TB is one of the oldest scourges known to humankind and it spreads very easily, settling in the lungs but sometimes in the brain or spine. The bacteria that cause TB can float in the air for hours, making it very hard to trace the source of infection and making it very hard to avoid. TB is usually easy to treat with antibiotics, but drug-resistant forms have emerged that resist most of the mainline drugs and that can take months or even years to get rid of.

The World Health Organization projects that two million people will get infected with multiple drug resistant TB (MDR-TB) in 2015.

In 2007, Atlanta lawyer Andrew Speaker made headlines when he sneaked back to the United States after flying abroad after he had been diagnosed with MDR-TB and traveled anyway against CDC orders. He was arrested and forcibly isolated and treated.

Image: Mosquito
An image released by Centers for Disease Control shows a Culex quinquefaciatus female mosquito feeding on human blood. This species is a known vector for West Nile Virus. JIM GATHANY / CDC via EPA
Dengue

“Many of us in the field of infectious diseases are concerned about dengue virus, an agent spread by mosquitoes,” says Lipkin. Dengue has been seen in Texas and Florida, killing a Texas woman last October.

Dengue is the world's fastest-spreading tropical disease and WHO says it represents a pandemic threat. It can cause a hemorrhagic fever — a fairly horrific set of symptoms that include bleeding under and on the surface of the skin.

The good news is that only about 20 percent of people infected with dengue show any serious symptoms at all.

Chikungunya

Chikungunya has been spreading out of Africa into the Indian Ocean region, Asia and Europe in recent years. So far, more than 100 travelers have carried it into the U.S. but it hasn’t spread.

But it’s getting settled into the Caribbean. The Pan American Health Organization reports more than 55,000 cases since December on several Caribbean islands. It’s carried by the same mosquitoes that carry dengue and West Nile, and officials worry that warming weather will bring it to the U.S. It’s not especially deadly but it’s very painful and up to 90 percent of infected people feel sick.

And one that isn’t going to get you: Ebola

This is one of the scariest viruses out there, killing up to 90 percent of victims, depending on the strain. It’s also a hemorraghic fever, causing internal bleeding, and patients die of shock. An ongoing outbreak in Guinea, in West Africa, has sickened 248 people and killed 171 of them and five people are dead in Sierra Leone.

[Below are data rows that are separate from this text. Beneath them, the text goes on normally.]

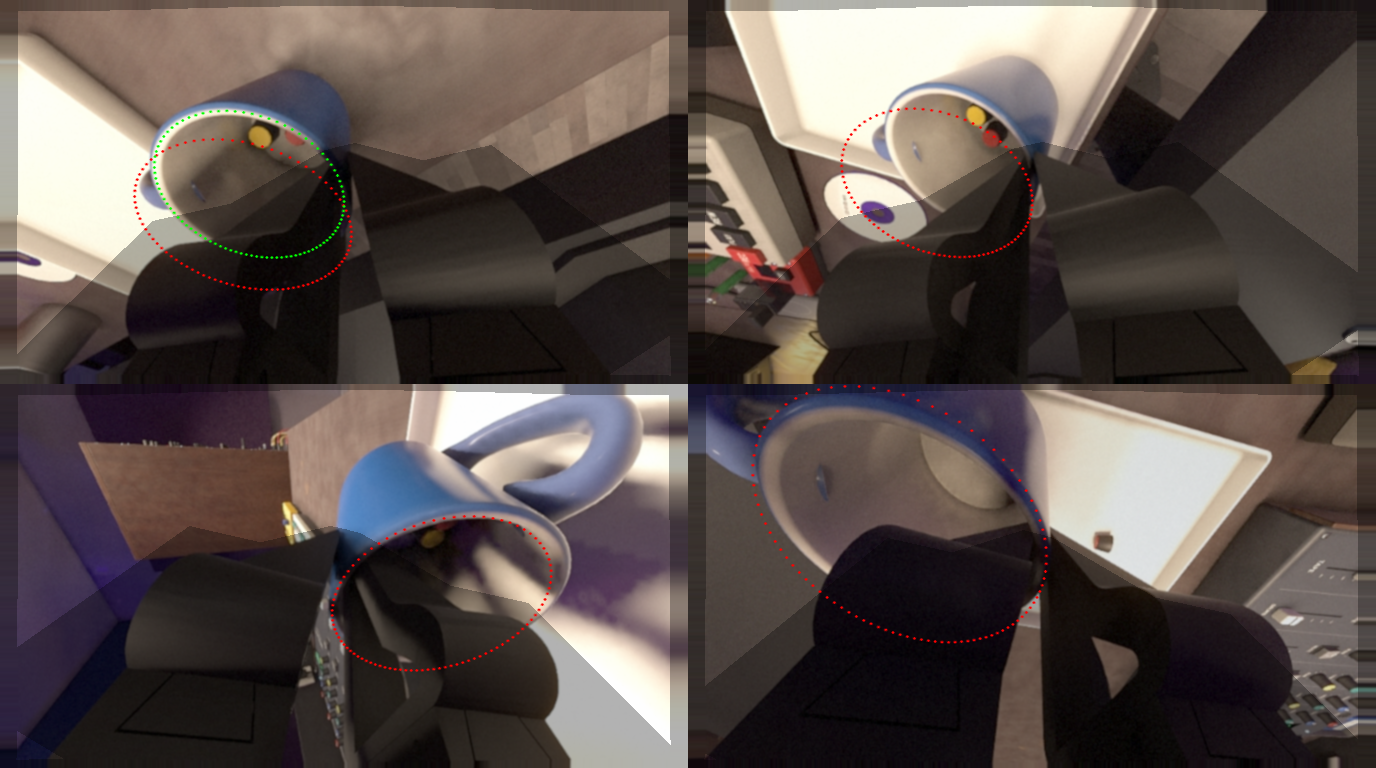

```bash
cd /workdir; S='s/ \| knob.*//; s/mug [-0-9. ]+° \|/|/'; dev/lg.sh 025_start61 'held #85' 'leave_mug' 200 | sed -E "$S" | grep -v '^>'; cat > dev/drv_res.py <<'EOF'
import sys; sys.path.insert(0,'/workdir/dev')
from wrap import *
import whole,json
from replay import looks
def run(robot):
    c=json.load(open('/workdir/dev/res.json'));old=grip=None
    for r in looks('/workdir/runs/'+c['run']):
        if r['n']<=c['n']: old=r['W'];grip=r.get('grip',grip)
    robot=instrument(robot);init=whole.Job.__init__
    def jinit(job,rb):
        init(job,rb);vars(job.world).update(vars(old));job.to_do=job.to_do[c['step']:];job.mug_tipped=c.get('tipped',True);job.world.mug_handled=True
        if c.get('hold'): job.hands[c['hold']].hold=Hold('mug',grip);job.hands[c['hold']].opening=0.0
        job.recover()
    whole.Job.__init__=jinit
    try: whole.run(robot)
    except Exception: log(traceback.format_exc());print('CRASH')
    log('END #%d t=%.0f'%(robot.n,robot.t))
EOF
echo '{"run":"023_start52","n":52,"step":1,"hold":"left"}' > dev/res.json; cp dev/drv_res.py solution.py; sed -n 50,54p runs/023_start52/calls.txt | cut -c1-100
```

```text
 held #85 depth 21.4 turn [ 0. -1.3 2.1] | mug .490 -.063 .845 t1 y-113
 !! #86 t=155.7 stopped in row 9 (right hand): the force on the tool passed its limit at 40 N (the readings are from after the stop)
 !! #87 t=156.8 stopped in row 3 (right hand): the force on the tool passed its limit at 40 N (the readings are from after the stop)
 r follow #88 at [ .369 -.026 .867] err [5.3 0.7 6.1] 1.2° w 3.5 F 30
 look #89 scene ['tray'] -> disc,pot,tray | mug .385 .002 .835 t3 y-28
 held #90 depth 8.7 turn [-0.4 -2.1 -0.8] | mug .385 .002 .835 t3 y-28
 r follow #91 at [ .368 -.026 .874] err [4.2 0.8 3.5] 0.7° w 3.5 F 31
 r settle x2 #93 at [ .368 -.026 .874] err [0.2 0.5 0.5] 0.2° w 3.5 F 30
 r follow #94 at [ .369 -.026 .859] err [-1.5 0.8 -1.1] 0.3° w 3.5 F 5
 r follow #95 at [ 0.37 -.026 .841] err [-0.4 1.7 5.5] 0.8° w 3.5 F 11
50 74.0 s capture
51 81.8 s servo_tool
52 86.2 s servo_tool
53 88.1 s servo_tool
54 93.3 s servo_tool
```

The good news is that it makes people so sick, they are unlikely to travel and spread it.

“There are diseases like Ebola, where mortality is high but the risk of infection is low unless one comes into direct contact with an infected person or an object such as clothing that has been contaminated with their body fluids,” says Lipkin.

“Although an infected individual could carry the virus across the world to the U.S. he or she would show signs of disease that should rapidly draw the attention of health care personnel and result in containment before there is opportunity for spread of infection.”